In the Antarctic, an ice bridge connecting an island to the Wilkins ice shelf – a sheet of ice about the size of Northern Ireland – shattered as scientists monitored it through satellite observations.
“What we’re seeing is very dramatic,” said Andrew Fleming, remote sensing manager at the British Antarctic Survey. “It’s very worrying.”
Scientists believed the effects were linked to the “very strong warming” at the poles, he said. The Antarctic peninsula has warmed by more than 3ÂșC in the past 50 years. “That’s a staggering rate of warming, and it’s still going up,” said Mr Fleming.
Ice shelves take centuries to form, but when they start to break up it can be sudden. The bridge at the Wilkins ice shelf was a 40km strand of ice, at its narrowest point a few hundred metres wide, connecting the shelf to Charcot and Latady islands.
Last year, scientists from the BAS landed on it in an aircraft to examine the ice. They had known for some time it was under strain, but it remained intact until at the end of last week satellite images showed new cracks appearing.

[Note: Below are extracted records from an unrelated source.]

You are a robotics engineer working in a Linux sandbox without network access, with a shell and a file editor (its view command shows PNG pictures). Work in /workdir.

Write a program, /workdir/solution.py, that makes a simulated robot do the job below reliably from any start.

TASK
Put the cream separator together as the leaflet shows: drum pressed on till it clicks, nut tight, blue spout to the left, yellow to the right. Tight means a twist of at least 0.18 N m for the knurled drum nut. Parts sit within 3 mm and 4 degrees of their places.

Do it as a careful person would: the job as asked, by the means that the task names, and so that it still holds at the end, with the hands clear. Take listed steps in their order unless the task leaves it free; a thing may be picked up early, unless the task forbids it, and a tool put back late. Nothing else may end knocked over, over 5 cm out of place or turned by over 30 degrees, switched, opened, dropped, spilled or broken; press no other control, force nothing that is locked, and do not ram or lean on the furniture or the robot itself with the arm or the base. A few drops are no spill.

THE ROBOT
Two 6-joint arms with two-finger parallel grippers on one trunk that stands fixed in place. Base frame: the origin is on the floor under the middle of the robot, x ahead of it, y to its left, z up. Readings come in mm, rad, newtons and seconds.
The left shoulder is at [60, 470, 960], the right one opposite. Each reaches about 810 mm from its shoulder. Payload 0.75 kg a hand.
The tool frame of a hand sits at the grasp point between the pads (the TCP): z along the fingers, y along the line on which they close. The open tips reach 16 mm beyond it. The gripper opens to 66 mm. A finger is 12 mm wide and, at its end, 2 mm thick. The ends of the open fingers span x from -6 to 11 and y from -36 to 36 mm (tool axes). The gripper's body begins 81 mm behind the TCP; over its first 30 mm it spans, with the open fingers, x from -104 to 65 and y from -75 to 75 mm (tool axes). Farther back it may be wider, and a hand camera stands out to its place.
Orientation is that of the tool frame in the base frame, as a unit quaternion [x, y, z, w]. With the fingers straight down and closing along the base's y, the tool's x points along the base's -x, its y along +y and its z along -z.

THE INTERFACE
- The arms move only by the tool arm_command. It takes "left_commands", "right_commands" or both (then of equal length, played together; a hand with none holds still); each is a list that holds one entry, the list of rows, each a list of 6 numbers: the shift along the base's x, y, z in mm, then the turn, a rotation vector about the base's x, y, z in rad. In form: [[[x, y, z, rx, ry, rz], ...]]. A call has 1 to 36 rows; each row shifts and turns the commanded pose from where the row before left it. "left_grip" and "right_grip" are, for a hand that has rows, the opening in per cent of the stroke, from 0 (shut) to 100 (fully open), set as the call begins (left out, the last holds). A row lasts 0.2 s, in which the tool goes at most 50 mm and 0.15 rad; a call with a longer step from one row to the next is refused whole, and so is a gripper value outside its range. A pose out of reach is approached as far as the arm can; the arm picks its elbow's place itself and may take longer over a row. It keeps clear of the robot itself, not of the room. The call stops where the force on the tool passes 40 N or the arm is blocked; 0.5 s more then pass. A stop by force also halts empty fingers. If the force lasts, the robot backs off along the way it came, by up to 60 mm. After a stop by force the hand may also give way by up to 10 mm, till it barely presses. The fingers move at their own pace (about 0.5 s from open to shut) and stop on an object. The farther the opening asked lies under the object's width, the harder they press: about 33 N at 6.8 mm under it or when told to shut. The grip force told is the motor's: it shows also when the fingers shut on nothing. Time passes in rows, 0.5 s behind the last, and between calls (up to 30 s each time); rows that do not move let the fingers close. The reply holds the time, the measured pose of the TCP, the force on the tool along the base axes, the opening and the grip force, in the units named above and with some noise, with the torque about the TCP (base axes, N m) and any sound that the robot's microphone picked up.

The next day, the ice sheet had “exploded from the centre outwards”, said Mr Fleming, who was monitoring the break-up through satellite images from the European Space Agency.
“It was very fast, very dramatic,” he said. “It’s now completely shattered.”
The break-up of the ice bridge alarms scientists because it could accelerate the break-up of the rest of the Wilkins shelf. This was at least the 10th shelf to start disintegrating quickly in recent years, said Mr Fleming, and several more were in danger.
Rapid melting of polar sea ice is of particular concern for two reasons: disappearing ice leaves areas of open sea that are dark, and – unlike the reflective ice – absorb the sun’s heat, accelerating the warming process; the break-up of ice shelves exposes glaciers that then begin to move faster to the sea.
The Arctic and some of the Antarctic float on the sea. Ice takes up more space than water, and when this floating ice melts, it does not directly raise sea levels, in the same way that the melting of ice cubes in a full glass of water would not cause the glass to overflow.
However, the glaciers of the Antarctic peninsula are on land, so when they tumble into the sea, they contribute directly to rising sea levels. In the north, the Greenland ice sheet is also on land, and its glaciers are flowing faster to the sea.
If Greenland’s ice sheet melted, it would raise sea levels by seven metres, and if both the east and west Antarctic ice sheets went, the figure would be 10 times higher. That would take hundreds of years, according to the Intergovernmental Panel on Climate Change.
Long before the land ice disappeared, however, sea levels would rise significantly – a 1 per cent loss of the Antarctic land ice would probably raise levels by 65cm, estimates the Norwegian Polar Institute.
Two conferences this week were addressing the problems of the poles and climate change. At a joint meeting of the Antarctic Treaty and the Arctic Council in the US, Hillary Clinton, US secretary of state, said the news of the Wilkins ice shelf showed “global warming has already had enormous effects on our planet, and we have no time to lose in tackling this crisis”.
In Bonn, governments met for the first meeting to thrash out the details of a successor to the Kyoto protocol on climate change.
One factor that could help to slow the melting of the Arctic, but which has not yet received serious consideration internationally, would be to cut the amount of “black carbon” – soot – that we spew into the air. Black carbon darkens ice when it falls, causing it to absorb more heat, and may be responsible for half of the warming effect in the Arctic, according to research. Cutting soot would not only remove large amounts of air pollution, but, say some scientists, could be quicker and easier than cutting carbon dioxide emissions.